Generation X is most exposed to debt problems
GENERATION X, being people aged between 30 and 50 are struggling with debts more than any other sector of the Australian population. In fact experts are believe that these people can well be renamed to Generation Debt.
A new survey for bank RaboDirect found approximately 40 per cent of Gen X say their financial situation has declined over the past 12 months, one-third dont have enough emergency money to last more than two months, and one-third regularly only just manage to make it through to their next pay day.
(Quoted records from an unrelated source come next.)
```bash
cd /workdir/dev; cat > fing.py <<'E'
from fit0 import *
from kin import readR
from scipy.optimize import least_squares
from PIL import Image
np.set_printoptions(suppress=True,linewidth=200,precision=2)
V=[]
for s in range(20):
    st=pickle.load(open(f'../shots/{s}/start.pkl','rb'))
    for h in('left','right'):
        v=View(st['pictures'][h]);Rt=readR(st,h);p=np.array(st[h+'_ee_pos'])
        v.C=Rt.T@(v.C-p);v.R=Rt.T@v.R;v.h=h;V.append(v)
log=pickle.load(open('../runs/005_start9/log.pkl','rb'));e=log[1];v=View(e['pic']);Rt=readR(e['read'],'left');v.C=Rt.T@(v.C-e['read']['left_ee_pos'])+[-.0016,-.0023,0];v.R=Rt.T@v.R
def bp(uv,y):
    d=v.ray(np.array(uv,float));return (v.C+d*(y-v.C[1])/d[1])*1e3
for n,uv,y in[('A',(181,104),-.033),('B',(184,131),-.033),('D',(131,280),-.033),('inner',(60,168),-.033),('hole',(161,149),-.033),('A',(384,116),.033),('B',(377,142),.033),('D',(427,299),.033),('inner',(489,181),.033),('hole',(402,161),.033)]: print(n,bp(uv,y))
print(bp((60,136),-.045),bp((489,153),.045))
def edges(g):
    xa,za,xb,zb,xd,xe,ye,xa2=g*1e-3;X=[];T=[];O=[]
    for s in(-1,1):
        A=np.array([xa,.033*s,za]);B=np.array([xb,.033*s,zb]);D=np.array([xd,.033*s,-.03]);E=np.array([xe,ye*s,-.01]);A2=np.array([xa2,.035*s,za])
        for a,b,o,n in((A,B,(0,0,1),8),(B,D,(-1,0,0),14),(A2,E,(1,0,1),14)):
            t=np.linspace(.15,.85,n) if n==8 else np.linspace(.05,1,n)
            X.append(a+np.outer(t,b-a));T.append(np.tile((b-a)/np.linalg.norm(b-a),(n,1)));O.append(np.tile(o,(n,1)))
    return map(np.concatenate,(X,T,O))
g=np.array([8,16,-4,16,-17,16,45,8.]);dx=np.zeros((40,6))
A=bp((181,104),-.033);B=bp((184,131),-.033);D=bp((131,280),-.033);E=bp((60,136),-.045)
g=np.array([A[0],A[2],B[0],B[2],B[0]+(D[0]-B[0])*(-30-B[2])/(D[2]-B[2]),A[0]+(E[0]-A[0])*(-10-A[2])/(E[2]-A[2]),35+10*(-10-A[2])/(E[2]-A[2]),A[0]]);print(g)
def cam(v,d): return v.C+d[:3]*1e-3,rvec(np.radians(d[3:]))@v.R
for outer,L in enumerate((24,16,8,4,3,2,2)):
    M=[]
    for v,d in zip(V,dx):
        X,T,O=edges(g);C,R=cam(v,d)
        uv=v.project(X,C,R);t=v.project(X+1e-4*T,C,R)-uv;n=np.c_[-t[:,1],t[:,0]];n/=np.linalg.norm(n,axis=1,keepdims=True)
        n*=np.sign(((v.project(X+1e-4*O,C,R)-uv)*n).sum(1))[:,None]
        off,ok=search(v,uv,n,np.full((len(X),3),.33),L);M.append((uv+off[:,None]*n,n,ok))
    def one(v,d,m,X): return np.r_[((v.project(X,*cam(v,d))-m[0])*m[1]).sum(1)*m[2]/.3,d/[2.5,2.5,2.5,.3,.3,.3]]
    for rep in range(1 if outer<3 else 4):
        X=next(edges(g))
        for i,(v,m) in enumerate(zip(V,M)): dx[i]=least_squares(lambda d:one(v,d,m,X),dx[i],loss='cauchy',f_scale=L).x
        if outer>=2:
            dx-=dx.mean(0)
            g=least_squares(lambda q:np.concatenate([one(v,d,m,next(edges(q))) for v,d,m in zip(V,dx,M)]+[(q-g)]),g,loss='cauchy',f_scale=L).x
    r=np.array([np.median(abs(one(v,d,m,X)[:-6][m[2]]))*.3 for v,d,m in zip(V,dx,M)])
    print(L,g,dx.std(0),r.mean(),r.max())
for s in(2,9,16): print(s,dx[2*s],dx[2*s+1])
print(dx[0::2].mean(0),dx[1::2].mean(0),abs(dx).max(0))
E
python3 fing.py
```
These people resort to maxing out credit cards, borrowing from family and friends as well as apply for payday loans to help them survive from payday to payday.
Gen X makes up about 40 per cent of the Australian population, according to the last Census, or about eight million people, which make them an influential group, RaboDirect general manager Greg McAweeney says.
Close to 2.5 million Australians in this age group always feel like theyre behind in payments and are only falling further into debt every month.
Debt recovery company Dun & Bradstreet also says Gen X is weighed down by their high levels of debts.
For years we have been talking about whether Baby Boomers have been saving enough for their retirements but not enough attention has been paid to the fact that Gen X is carrying more personal debt than any other previous generation at a similar age, Dun & Bradstreet chief executive Christine Christian says.
Around 40 per cent of Gen X said they would find it difficult to meet their loan repayments, with a similar proportion reporting they would use their credit card to buy something they otherwise couldnt afford. Once the credit cards are maxed out borrowers look at debt consolidation to reduce monthly repayments however often this becomes a never-ending cycle of more debt.
Data from survey company TNS Consultants found 30 to 50-year-olds have a high incidence of home loans and other borrowings compared with other age groups.
Around 66% have a credit card but in terms of repayments, this group is more likely to just make the minimum payment. This eventually brings their credit card debt into levels they can no longer afford. Given the declining values of property, borrowers who wish to consolidate credit card debt into their mortgage are finding that they either do not have sufficient equity, or sufficient income to be able to do so.
Baby Boomers are the most confident about their finances, the survey found. They know what the current interest rates are and they find dealing with their finances less stressful.